We’ve had cockroach milk, grasshopper pasta, and insect vending machines. Now, meet the latest bug-based culinary delight to go viral – cricket bread!
A bakery in Finland is making loaves formed from crushed crickets, and despite turning stomachs online, the company swear it’s “delicious.”
Fazer Bakery’s new loaves contain roughly seventy dried crickets, which are ground into the flour.

The bakery imports the unique ingredient from the Netherlands, with the completed recipe offering more protein than “normal” varities.
Finland recently dropped its ban on the sale of insects as a food ingredient, allowing Fazer to start selling batches of its one-of-a-kind loaves.
In a statement, Markus Hellstrom, CEO of Fazer Bakery, said: “The crickets are in the form of flour and they have been ground as a whole cricket and then made into dough and then baked to a very delicious product.
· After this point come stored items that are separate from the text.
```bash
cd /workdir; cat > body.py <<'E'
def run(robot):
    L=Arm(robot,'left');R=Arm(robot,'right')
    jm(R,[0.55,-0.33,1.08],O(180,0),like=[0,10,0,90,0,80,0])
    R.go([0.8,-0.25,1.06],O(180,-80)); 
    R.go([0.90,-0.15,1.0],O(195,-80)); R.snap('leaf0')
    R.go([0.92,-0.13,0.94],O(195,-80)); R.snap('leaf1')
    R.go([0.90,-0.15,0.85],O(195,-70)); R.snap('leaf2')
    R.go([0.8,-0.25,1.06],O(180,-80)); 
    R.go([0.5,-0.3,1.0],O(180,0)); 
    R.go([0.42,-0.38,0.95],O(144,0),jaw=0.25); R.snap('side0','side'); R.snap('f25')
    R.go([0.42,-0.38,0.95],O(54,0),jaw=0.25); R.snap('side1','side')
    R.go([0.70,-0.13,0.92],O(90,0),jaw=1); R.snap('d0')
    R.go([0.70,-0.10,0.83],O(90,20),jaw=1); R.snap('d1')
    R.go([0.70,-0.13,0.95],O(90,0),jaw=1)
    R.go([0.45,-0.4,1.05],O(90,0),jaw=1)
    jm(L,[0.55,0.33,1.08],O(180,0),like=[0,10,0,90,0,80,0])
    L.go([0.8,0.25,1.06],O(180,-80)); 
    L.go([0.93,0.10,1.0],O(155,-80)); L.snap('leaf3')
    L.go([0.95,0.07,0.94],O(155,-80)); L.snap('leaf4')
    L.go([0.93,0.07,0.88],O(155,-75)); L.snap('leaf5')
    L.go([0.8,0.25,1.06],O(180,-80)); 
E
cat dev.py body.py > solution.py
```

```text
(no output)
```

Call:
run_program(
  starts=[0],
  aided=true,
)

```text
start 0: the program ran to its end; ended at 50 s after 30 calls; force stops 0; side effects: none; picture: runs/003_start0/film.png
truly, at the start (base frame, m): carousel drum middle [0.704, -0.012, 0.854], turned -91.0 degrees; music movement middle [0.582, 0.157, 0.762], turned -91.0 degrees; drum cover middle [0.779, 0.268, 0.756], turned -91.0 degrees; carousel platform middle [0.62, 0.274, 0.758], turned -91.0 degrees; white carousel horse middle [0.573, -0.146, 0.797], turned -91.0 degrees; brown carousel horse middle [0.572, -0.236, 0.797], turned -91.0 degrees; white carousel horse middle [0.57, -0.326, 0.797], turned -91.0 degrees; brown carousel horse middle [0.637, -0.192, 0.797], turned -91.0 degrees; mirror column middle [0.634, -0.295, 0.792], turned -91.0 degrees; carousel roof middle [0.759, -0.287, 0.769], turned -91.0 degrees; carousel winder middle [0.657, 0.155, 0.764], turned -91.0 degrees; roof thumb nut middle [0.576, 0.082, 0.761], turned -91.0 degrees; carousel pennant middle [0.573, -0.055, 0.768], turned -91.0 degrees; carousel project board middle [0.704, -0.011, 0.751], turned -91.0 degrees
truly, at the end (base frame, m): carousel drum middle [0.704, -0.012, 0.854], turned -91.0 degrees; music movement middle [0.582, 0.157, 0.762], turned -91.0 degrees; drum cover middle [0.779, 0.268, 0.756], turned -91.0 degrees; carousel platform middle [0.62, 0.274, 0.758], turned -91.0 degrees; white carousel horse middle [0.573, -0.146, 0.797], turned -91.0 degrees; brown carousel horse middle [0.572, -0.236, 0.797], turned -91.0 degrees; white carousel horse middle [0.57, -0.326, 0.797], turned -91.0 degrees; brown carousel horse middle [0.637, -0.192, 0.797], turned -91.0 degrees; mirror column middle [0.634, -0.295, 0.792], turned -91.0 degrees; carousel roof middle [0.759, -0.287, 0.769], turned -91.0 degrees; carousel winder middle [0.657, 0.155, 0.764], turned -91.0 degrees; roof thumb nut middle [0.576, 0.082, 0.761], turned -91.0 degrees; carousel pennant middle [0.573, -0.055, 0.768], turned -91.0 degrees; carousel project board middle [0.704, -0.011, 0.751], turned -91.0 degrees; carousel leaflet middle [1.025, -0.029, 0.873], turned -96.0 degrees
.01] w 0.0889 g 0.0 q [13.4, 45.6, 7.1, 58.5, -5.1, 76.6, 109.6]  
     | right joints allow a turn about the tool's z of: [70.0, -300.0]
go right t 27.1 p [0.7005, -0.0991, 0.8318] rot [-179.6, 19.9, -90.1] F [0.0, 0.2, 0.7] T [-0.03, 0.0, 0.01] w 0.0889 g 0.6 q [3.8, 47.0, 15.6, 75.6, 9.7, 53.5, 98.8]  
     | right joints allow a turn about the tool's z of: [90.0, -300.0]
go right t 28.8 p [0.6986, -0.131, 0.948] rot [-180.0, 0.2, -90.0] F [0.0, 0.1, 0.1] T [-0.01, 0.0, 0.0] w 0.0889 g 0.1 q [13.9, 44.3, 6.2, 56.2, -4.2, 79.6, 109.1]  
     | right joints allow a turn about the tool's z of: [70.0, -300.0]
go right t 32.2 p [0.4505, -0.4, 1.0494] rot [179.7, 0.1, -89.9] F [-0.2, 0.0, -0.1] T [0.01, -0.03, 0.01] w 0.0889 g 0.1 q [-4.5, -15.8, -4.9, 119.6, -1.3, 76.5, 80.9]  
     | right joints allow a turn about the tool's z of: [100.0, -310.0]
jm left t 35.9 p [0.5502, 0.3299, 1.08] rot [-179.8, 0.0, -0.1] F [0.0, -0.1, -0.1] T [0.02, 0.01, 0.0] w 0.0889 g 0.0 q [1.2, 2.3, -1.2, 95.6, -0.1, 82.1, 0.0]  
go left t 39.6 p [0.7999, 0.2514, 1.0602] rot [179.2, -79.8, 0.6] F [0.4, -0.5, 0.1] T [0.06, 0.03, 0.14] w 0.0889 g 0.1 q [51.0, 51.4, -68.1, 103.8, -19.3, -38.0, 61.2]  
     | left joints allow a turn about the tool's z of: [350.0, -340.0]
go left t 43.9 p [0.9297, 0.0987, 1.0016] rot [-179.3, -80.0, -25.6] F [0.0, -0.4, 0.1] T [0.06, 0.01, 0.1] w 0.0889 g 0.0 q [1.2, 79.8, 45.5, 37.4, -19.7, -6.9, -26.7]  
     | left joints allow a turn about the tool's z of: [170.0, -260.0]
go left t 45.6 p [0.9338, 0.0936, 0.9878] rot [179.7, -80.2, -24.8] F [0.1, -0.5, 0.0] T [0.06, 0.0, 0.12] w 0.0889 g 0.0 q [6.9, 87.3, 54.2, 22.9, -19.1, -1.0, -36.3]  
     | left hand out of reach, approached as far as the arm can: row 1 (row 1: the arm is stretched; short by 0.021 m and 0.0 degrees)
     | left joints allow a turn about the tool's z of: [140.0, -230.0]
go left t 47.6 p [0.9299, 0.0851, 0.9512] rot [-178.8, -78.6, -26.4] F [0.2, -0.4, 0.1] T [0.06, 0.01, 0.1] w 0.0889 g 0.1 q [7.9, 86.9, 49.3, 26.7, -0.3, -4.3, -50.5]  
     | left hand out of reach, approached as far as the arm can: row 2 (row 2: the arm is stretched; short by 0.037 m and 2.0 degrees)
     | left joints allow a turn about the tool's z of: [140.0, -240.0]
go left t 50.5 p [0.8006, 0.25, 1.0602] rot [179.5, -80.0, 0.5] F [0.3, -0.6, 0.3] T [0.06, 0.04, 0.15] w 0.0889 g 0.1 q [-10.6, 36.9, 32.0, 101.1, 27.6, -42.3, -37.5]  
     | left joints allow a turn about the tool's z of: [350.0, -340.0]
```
While he told Cision: “We wanted to be in the forefront of food revolution. We want to boost growth in the bread category with hand-made artisanal bread, also in the future.
“In the Fazer in-store bakeries, we can easily bake and test different kinds of novelties. The first-in-the-world Fazer Cricket Bread is a great example of this.”
Despite the grossed-out reaction to the new product on social media, in which one Twitter user described the idea as “disgusting,” eating insects is actually fairly common outside of the Western Hemisphere.

Roughly two billion people around the globe eat insects, including China, Thailand, Japan, and Australia, as they are a good source of vitamin B12, calcium, iron and fatty acids.
Still, many people took to the web to make their feelings on the subject known.
— REI-KAN (@REIKAN6) January 17, 2019
I live in Finland and it has betrayed me
— Firestar (@FirestarTheFire) January 17, 2019
— Too weird for you (@Unusualoddgirl) January 17, 2019
Holy moly
— Tareq (@Tareq77495861) January 17, 2019
Each to their own, we guess!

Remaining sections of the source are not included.